Furthermore, per baseball-reference.com, Punto played 49 games at shortstop, 35 games at third base and 33 games at second base in 2013. When measuring Punto’s value, his versatility must be accounted for.
SB Nation’s Alex Hall tells you all you need to know about Burns, but let’s break it down for you. Acquired for left-handed relief pitcher Jerry Blevins, Burns showed plenty of promise in the minor leagues. In fact, he was Washington Nationals' 2013 Minor League Player of the Year.
He batted .325 in Double-A last season with a monster OBP of .434. His power is nonexistent, with one career minor league home run in 1,155 plate appearances, but his true value lies in his ability to get on base (.421 career OBP). He can also steal bases, and he does so with great success. He has 125 career steals while being caught just 17 times. (That’s an 88 percent success rate.)
In giving up Blevins, the A’s did not take much of a hit. They have plenty of lefty relief pitchers remaining, including Sean Doolittle, Fernando Abad and Pedro Figueroa.
They also brought another big-name reliever on board…
Much of the talk about Johnson centers around his "down year" in 2013, but don’t buy into that.
He went through a rough patch and, yes, blew nine saves. On the other hand, he had a league-leading 50 saves while posting a 2.94 ERA. It was his second consecutive 50-save season. If you were wondering, no other pitcher has saved 50 games in each of the past two season other than Johnson.
The bottom line is that he is a reliable closer, and he should have a fantastic season in 2014, especially if he posts numbers like he did in 2012.
A’s fans should rest easy after the loss of Balfour.
It is unlikely that he will maintain his production over the next two seasons, and his steep price tag was not worth the risk.
The loss of starter Brett Anderson—he was part of the Pomeranz deal—should not be concerning either. His salary of $8 million, according to baseball-reference.com, is far too steep to justify keeping him onboard.
Injuries have derailed the career of the lefty who once showed so much promise, as Anderson has pitched only 163 innings over the past three seasons. He has started just 43 games in the four years since his 2009 rookie year, and his 6.04 ERA last year was not a promising sign either.
It is also important to not overlook the additions of relief pitcher Luke Gregerson and outfielder Craig Gentry.
Gentry is an excellent signing. He can handle the bat, but that is not even his primary asset. Ranking 10th in the majors in UZR in 2013 (What the heck is that?), Gentry is an excellent option as a late-inning defensive replacement.
Gregerson also is a solid pickup, having compiled five excellent years in San Diego. He hasn't had an ERA above three since 2010, and his career WHIP is an impressive 1.09. With that being said, those numbers should rise slightly pitching out of Oakland's bullpen, as Gregerson's fortune of pitching in the offensively challenged NL West undoubtedly helped him. Nevertheless, he will bolster the A's bullpen in 2014.

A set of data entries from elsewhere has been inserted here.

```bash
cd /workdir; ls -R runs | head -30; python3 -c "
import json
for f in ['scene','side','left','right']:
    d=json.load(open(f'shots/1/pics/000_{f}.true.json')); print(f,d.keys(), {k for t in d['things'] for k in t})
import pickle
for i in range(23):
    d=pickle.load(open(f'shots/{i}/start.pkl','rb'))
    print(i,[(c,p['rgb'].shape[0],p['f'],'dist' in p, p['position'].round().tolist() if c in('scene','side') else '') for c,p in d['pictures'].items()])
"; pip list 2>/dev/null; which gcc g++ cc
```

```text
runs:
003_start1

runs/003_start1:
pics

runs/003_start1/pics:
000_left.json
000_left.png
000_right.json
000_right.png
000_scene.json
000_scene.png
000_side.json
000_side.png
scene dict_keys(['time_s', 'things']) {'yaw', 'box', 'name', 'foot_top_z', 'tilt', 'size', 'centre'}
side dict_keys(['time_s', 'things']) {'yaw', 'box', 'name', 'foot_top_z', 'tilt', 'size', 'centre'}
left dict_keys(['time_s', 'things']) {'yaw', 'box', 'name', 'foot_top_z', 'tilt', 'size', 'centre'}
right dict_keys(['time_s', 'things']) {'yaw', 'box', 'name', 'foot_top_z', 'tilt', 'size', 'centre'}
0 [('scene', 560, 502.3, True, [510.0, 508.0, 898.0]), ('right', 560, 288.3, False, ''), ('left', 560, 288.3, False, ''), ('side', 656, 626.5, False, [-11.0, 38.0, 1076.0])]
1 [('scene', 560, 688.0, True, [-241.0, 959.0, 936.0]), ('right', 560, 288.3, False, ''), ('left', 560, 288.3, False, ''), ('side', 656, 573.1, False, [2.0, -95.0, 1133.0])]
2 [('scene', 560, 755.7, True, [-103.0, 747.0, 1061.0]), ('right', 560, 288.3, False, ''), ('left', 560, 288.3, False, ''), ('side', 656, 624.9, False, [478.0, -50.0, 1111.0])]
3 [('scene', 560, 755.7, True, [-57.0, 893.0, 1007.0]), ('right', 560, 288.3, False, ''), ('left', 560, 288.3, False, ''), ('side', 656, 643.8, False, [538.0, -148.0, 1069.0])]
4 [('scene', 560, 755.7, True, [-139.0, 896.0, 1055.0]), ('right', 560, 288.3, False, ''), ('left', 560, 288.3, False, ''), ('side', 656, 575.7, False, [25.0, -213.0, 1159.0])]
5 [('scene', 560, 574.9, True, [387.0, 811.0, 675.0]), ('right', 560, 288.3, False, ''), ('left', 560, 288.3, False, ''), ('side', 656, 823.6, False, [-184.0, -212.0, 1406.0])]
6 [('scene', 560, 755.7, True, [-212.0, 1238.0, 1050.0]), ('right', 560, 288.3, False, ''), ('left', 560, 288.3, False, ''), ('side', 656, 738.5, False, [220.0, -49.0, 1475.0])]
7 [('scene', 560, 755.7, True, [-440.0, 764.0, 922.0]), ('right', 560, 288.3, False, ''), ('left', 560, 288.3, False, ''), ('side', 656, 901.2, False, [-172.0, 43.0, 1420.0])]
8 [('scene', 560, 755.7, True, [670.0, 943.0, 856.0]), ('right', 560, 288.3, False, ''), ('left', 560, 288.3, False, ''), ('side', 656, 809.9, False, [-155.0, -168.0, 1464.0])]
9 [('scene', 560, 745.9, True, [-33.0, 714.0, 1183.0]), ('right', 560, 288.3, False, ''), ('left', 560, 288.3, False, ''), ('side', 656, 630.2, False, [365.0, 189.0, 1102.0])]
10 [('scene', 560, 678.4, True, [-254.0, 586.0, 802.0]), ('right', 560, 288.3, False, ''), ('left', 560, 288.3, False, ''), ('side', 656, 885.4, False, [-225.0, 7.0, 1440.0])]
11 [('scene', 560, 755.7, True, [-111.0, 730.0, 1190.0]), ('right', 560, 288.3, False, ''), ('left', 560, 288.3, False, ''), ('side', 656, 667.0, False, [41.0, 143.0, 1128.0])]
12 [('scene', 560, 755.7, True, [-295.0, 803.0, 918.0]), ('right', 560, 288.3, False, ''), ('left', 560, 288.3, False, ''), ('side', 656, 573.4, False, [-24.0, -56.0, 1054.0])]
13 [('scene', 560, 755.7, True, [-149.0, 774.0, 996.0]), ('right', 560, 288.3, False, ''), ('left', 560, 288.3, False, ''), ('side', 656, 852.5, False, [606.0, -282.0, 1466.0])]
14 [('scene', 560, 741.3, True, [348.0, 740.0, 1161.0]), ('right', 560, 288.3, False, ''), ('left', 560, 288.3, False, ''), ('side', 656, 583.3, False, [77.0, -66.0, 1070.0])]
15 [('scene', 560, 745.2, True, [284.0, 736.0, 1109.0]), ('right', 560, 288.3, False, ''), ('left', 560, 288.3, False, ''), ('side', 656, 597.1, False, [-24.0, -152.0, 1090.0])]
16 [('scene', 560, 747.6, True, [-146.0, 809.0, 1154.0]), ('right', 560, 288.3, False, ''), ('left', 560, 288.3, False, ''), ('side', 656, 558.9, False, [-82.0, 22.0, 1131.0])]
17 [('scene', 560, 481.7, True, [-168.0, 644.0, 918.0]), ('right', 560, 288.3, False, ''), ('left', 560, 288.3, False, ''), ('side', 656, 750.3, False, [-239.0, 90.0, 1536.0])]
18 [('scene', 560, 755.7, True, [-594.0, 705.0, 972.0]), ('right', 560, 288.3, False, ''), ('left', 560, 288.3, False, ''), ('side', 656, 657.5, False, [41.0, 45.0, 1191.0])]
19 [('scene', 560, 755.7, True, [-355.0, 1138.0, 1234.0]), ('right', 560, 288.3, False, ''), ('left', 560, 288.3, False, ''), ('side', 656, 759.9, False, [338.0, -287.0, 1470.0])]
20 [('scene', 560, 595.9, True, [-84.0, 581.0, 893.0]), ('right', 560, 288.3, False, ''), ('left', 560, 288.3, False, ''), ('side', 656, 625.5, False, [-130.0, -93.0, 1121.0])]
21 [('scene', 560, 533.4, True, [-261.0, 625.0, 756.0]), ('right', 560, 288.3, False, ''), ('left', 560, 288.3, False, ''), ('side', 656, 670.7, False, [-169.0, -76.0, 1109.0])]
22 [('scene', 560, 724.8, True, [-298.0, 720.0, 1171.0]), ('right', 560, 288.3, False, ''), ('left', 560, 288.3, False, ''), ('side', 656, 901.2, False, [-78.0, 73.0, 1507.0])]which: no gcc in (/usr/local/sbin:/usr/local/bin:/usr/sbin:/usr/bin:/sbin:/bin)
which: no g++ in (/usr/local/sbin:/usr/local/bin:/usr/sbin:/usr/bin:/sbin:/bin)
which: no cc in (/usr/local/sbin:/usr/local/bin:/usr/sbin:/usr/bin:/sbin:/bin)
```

So Where Does That Leave The A's?
The A’s are one of the most complete teams in the American League, as they have no glaring weaknesses.
The addition of starter Scott Kazmir gives them one of the better pitching staffs in the American League, especially if Sonny Gray pitches like he did in the 2013 ALDS.
In terms of offense, the lineup is fairly typical of the A's: no superstars, but solid production throughout. If Yoenis Cespedes and Josh Reddick can return to their 2012 form—not a far-fetched expectation—the offense will be in excellent shape.
The Athletics' World Series chances are certainly bright. The Detroit Tigers are a strong team, as usual, but the loss of Prince Fielder leaves a hole in their lineup. The Texas Rangers, while featuring arguably the best lineup in baseball (Andrus, Profar, Beltre, Fielder, Rios!), have a number of questions in regards to their rotation. The New York Yankees have a similar situation, and the Boston Red Sox lost key pieces from their World Series-winning team.
If the A's are to make a title run, now might be their best shot.